Choose LPR or fixed interest rate? Two key points
According to the central bank's regulations, from March 1 to August 31, commercial banks will switch the pricing benchmarks of stock floating-rate loans. On the one hand, the real estate market has been slowly warming up recently, on the other hand, local regulatory efforts have been strengthened. The reporter's investigation found that in this context, more buyers with existing loans tend to convert existing mortgages into LPR pricing. Industry analysts say that with the conversion of stock mortgages to LPR pricing, mortgage interest rates are likely to be oriented towards low interest rates, which will help real estate companies destock in the second half of this year.
Low interest rate expectations
Promote the "change anchor" of mortgage interest rates
Mr. Wang, a Shanghai citizen, recently completed relevant operations through the mobile banking app of a state-owned bank, converting the mortgage interest rate from the previous fixed interest rate to LPR pricing. The entire conversion process took only a few minutes.

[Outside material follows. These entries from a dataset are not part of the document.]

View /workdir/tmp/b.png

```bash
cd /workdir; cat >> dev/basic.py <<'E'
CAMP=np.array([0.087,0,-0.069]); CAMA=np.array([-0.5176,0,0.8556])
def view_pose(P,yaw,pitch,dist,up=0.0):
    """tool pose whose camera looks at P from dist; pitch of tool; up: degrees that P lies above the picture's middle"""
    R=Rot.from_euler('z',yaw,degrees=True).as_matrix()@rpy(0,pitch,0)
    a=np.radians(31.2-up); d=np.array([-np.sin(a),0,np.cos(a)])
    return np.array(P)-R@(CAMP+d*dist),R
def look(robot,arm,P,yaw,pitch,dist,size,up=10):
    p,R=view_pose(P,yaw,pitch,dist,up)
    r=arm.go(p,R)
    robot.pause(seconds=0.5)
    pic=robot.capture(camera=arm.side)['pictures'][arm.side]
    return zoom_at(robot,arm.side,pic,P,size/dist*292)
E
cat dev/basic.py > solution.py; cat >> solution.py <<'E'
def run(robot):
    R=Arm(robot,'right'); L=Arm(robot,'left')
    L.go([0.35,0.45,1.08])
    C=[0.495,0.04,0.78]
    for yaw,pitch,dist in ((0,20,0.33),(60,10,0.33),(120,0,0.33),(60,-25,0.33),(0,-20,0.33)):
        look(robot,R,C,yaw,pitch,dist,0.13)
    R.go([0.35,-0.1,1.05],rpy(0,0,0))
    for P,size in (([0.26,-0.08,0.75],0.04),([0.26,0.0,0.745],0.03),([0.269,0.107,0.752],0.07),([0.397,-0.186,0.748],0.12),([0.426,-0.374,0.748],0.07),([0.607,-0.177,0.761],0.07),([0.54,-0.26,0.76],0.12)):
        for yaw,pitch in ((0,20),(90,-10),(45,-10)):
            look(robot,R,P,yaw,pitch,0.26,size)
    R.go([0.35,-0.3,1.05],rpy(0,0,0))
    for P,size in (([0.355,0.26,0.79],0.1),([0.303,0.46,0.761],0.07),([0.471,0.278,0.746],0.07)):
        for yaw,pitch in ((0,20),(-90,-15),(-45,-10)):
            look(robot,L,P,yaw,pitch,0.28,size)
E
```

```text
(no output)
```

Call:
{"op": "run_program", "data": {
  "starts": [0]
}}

Mr. Wang said that he bought a house in 2014 with a total loan of 850,000 yuan. At that time, the loan was calculated based on the benchmark interest rate of 4.9% and the monthly repayment was more than 4,500 yuan. "The bank notified that if it wants to switch to LPR pricing, it must be completed before August 31." Mr. Wang said that after understanding the relevant policies, he believes that in the long run, LPR pricing will lead interest rates down.
Since August last year, the People's Bank of China has issued 12 LPRs, and the LPR linked to personal housing loan interest rates for more than 5 years has dropped from 4.85% in the first period to the current 4.65%. Since this year alone, the LPR over 5 years has been lowered twice, a cumulative reduction of 15 basis points from the end of last year.
The People's Bank of China issued an announcement at the end of last year, stating that from March 1 to August 31, 2020, the pricing benchmark for stock floating-rate loans will be converted. Customers can negotiate with financial institutions to decide whether to "change anchor" to LPR or choose a fixed interest rate. The reporter's interview found that considering that interest rates still have room for further downside, many people choose to convert existing mortgages to LPR pricing.
The monitoring data of Rong360 on the mortgage interest rate of 674 bank branches in 41 key cities across the country showed that in July (the data monitoring period is from June 20 to July 17), the average interest rate of the first home loan in the country was 5.26%, a decrease from the previous month. 2BP; the average interest rate of second home loans was 5.58%, a month-on-month decrease of 2BP.
According to the monitoring data of Rong360, the national first home loan interest rate dropped by 28BP compared with the end of last year, and the second home loan interest rate dropped by 27BP compared with the end of last year. The decline was far more than the 5-year LPR decline.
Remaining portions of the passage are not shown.